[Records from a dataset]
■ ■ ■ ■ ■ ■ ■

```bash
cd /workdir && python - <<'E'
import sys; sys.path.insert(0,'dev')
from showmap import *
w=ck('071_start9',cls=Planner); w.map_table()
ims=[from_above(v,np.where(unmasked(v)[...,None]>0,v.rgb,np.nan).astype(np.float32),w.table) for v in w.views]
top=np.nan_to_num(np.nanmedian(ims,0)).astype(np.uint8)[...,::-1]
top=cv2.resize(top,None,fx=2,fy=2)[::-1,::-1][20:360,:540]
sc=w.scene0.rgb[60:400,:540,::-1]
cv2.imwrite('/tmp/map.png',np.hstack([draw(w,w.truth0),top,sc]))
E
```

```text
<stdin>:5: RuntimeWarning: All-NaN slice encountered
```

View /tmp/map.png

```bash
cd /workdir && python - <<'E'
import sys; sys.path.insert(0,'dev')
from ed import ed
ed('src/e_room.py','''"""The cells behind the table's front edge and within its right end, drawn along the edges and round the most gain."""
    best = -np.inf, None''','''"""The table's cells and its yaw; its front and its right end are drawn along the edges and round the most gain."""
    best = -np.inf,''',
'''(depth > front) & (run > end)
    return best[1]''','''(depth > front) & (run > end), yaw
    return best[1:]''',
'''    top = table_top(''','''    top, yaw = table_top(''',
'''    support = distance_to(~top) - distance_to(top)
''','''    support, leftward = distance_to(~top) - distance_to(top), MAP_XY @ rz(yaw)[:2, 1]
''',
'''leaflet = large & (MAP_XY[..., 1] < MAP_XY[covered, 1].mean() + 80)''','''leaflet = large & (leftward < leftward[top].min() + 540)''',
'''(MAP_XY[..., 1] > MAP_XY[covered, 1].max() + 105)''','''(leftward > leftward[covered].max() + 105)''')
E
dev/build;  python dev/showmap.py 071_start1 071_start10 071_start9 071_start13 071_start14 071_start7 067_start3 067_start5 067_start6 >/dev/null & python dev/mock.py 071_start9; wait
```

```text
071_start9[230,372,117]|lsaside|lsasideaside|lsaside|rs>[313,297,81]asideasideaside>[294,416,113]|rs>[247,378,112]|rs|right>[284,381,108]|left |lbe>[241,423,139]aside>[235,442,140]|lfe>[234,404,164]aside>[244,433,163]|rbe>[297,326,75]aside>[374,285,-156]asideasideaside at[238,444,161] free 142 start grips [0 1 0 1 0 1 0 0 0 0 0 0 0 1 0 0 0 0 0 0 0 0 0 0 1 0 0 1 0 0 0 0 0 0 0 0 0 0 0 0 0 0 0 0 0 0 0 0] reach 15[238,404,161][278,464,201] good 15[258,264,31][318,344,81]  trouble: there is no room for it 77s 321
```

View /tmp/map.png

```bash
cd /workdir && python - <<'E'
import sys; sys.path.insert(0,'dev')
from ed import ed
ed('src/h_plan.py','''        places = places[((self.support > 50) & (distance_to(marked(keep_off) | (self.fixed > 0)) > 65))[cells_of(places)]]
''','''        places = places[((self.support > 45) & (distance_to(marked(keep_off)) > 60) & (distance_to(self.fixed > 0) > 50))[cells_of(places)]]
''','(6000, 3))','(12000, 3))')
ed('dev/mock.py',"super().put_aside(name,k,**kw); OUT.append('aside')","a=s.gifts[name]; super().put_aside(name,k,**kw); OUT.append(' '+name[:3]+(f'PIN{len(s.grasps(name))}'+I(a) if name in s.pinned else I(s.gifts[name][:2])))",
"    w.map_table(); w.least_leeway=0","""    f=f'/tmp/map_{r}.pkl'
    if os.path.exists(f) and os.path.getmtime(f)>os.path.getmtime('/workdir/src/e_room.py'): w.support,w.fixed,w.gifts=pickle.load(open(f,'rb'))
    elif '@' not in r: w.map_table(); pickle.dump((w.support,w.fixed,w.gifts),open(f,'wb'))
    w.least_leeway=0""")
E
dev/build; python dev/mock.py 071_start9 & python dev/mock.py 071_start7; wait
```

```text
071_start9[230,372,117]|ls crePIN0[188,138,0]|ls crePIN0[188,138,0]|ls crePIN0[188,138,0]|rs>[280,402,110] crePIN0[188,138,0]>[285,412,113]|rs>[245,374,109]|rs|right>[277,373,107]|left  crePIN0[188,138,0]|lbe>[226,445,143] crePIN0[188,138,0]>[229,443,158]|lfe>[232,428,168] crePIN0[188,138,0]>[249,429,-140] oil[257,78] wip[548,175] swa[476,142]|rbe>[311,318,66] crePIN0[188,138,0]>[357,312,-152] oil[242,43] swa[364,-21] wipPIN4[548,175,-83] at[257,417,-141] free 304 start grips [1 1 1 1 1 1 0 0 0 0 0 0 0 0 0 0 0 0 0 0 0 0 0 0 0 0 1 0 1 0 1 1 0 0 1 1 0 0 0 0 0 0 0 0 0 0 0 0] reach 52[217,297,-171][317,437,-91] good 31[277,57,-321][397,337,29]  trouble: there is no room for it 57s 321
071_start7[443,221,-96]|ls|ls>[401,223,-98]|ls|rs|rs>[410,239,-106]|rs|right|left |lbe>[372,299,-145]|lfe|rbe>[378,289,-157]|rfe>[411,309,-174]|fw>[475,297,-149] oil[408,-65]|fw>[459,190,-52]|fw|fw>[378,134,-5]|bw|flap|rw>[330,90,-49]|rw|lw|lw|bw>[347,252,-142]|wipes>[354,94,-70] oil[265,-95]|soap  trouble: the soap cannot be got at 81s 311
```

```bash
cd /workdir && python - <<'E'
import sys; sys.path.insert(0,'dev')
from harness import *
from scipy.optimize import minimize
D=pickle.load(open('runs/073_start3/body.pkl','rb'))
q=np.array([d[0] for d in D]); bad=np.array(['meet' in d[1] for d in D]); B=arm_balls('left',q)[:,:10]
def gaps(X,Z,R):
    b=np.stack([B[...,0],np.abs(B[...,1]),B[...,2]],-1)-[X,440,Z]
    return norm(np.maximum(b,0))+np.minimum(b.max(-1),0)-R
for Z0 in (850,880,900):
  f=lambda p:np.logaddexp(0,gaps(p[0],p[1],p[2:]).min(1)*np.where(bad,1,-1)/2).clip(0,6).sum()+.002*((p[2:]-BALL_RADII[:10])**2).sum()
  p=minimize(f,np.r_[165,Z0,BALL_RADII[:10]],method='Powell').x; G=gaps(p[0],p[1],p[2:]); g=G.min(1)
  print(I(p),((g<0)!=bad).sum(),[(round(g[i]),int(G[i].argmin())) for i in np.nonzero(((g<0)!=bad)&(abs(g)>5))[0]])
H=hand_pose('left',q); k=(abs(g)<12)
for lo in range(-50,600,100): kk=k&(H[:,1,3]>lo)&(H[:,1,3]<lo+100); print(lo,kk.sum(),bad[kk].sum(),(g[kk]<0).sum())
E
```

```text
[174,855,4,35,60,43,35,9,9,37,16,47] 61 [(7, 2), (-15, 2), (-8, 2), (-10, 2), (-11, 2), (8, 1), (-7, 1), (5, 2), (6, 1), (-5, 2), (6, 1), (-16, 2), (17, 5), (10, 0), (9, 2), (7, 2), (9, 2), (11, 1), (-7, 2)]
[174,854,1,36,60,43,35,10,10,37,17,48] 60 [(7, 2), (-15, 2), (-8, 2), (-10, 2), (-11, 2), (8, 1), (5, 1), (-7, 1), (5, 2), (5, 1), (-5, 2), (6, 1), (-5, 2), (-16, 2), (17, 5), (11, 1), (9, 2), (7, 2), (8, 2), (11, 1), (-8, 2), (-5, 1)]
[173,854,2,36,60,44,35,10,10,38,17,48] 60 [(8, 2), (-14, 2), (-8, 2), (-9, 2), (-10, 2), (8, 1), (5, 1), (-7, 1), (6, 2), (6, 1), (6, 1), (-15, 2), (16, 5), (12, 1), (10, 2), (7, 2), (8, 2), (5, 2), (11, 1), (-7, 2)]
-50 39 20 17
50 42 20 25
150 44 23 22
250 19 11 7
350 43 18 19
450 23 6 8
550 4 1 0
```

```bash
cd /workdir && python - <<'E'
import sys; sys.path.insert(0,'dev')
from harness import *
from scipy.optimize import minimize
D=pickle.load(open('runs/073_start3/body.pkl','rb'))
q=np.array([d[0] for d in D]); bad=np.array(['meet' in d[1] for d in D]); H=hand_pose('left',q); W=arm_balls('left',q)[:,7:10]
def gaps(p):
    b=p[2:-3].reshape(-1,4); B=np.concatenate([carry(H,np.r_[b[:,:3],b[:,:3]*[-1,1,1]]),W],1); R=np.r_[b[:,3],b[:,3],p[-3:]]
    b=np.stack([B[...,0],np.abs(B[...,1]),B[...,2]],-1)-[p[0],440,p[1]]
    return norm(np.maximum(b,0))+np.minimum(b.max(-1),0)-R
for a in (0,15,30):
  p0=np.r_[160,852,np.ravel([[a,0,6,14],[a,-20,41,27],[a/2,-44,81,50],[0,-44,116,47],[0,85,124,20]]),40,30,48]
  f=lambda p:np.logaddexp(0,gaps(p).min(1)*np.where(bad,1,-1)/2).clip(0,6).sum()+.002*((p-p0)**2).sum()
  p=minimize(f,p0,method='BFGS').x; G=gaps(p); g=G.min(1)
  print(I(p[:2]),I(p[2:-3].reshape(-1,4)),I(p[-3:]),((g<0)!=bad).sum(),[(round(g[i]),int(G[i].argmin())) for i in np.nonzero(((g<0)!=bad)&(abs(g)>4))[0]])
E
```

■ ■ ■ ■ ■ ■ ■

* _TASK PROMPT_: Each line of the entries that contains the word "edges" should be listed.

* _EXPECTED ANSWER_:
ed('src/e_room.py','''"""The cells behind the table's front edge and within its right end, drawn along the edges and round the most gain."""
    best = -np.inf, None''','''"""The table's cells and its yaw; its front and its right end are drawn along the edges and round the most gain."""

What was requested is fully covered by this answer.